Créer la prochaine génération d'antibiotiques ainsi que des solutions de diagnostic efficaces pour lutter contre l'antibiorésistance. Tel sont les objectifs affichés d'Aurobac therapeutics, une joint-venture entre le laboratoire pharmaceutique Boehringer Ingelheim, le spécialiste du diagnostic in vitro bioMérieux et la société en sciences de la vie Evotec. La société créée aura d'ailleurs son siège social à Lyon."L'augmentation des agents pathogènes résistants aux médicaments (ou antibiorésistance), due principalement à une utilisation abusive et inadaptée des antimicrobiens et à un mauvais contrôle des infections, menace notre capacité à traiter des infections courantes", souligne dans un communiqué Michel Pairet, qui dirige l'unité Innovation de Boehringer Ingelheim et membre du Comité de Direction.
"L'antibiorésistance tue environ 1,27 million de personnes dans le monde chaque année et on estime que, d'ici 2050, on pourrait compter 10 millions de décès en raison de l'antibiorésistance, ce qui la rendrait plus mortelle que le cancer", alerte-t-il.
Modèle économique non viable
"Le domaine de recherche des antibiotiques a été abandonné par beaucoup de sociétés pharmaceutiques, à l'exception de quelques grosses entreprises, car le modèle économique n'est pas viable. Le développement d'un nouvel anti-infectieux est risqué, long, coûteux et le retour sur investissement est loin d'être assuré", constate François Lacoste, directeur exécutif Recherche & Développement chez bioMérieux.

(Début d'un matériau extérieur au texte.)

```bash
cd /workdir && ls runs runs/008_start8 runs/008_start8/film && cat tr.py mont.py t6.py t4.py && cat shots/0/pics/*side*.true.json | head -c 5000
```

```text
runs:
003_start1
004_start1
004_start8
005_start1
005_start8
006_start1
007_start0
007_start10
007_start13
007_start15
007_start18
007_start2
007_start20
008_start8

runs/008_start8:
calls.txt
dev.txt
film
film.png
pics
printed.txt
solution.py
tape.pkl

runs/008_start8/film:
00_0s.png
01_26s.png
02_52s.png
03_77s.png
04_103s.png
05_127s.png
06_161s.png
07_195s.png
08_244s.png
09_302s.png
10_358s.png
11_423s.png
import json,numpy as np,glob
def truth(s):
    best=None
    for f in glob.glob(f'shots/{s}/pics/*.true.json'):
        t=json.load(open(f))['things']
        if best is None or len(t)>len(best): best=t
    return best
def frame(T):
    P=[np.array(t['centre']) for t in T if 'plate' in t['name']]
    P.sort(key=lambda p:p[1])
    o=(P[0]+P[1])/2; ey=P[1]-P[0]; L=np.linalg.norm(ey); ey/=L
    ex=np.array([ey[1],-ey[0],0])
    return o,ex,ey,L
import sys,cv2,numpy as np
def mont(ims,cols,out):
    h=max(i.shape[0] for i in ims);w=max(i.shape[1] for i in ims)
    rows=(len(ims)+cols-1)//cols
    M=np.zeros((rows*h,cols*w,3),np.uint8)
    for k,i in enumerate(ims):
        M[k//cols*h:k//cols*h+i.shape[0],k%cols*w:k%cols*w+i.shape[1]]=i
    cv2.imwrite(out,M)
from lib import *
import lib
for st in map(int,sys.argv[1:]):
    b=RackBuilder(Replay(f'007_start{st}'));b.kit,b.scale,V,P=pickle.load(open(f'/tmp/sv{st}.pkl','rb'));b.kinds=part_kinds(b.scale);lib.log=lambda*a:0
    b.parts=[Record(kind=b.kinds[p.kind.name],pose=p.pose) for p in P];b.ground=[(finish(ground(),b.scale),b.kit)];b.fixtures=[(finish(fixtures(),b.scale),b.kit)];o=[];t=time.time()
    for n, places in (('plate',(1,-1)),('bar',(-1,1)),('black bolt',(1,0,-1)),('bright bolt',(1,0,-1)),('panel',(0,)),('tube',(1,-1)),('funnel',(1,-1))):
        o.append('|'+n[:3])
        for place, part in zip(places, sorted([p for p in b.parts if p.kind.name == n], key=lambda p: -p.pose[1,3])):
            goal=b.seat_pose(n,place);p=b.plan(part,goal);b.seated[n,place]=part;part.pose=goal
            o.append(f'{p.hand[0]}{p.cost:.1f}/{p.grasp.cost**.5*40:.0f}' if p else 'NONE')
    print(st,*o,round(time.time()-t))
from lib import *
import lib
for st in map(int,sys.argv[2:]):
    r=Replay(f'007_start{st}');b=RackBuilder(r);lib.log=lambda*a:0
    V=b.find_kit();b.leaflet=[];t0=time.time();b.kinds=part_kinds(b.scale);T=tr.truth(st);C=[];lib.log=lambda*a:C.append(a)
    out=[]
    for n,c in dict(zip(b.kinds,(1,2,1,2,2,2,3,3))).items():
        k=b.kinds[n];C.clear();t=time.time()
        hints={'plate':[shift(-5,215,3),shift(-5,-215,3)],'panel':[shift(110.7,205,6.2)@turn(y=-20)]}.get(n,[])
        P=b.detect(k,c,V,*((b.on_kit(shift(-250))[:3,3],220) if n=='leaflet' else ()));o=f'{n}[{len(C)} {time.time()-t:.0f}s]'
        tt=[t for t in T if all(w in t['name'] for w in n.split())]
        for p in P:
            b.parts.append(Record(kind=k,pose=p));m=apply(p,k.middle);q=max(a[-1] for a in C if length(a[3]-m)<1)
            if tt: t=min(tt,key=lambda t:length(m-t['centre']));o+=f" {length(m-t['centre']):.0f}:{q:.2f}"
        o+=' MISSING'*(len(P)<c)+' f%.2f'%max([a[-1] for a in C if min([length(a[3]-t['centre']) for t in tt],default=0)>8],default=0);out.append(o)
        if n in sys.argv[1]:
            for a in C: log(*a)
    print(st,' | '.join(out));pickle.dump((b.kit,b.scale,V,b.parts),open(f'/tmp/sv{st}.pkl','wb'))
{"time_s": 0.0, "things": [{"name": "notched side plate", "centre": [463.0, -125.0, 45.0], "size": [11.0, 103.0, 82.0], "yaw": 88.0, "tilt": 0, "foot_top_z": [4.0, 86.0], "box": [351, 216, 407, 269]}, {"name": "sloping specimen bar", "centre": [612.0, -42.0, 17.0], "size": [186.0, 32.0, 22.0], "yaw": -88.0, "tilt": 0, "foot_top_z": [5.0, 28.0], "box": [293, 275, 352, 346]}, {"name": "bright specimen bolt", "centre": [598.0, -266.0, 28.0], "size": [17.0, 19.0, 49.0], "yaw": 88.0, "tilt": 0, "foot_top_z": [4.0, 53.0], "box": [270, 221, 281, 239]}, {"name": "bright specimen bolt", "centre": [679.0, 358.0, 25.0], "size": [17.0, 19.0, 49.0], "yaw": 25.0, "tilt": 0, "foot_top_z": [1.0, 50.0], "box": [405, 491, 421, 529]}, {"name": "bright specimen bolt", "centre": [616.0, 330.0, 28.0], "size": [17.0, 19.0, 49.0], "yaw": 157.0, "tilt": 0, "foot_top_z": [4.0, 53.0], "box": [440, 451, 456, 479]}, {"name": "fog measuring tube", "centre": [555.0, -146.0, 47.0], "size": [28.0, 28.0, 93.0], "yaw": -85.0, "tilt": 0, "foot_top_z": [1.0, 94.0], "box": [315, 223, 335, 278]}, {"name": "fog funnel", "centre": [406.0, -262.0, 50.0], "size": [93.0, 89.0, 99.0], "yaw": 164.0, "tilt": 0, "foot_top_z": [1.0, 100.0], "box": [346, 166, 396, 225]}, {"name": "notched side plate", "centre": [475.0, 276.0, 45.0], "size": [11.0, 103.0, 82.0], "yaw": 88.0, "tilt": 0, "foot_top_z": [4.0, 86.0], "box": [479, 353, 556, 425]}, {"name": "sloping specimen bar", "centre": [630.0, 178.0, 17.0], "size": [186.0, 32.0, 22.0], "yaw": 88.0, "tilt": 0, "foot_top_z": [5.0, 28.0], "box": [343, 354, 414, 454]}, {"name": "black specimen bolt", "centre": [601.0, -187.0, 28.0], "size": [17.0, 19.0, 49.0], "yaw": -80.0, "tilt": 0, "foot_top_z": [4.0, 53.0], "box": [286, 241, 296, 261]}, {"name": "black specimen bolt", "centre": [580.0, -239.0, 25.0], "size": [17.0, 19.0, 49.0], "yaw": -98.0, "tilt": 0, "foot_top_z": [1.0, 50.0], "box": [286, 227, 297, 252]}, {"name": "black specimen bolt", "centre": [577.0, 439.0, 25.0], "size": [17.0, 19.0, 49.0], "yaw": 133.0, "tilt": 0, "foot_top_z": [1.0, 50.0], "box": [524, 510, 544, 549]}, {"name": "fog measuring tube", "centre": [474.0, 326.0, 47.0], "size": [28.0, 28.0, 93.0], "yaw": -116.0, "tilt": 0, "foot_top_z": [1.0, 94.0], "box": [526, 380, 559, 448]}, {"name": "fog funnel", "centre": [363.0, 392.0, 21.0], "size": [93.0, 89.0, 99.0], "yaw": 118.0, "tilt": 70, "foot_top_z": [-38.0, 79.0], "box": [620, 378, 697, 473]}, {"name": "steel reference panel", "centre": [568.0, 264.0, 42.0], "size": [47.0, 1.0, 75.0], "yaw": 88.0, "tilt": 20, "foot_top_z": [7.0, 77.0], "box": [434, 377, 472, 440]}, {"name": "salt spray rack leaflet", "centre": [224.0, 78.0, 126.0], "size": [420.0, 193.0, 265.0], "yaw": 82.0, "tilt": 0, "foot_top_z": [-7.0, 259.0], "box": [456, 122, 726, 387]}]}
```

En moyenne, les revenus annuels pour un antibiotique sont de l'ordre de 40 millions de dollars alors que le développement coûte de l'ordre d'1 milliard. Il note qu' "actuellement, les principales innovations sont assurées par des startups, qui ont souvent du mal à franchir le stade du développement pré-clinique. Il faut trouver de nouveaux anti-infectieux avec de nouveaux modes d'action et développer un modèle économique favorisant l'accès au marché". Pour lui, il faudrait revoir le modèle économique, actuellement basé sur les volumes de ventes d'antibiotiques. "Il faudrait préserver ces antibiotiques et les considérer comme des « extincteurs », à utiliser le moins possible. Il faudrait en parallèle développer des « détecteurs de fumée », avec des tests diagnostiques capables de déterminer avec certitude si un antibiotique est nécessaire ou non", développe-t-il.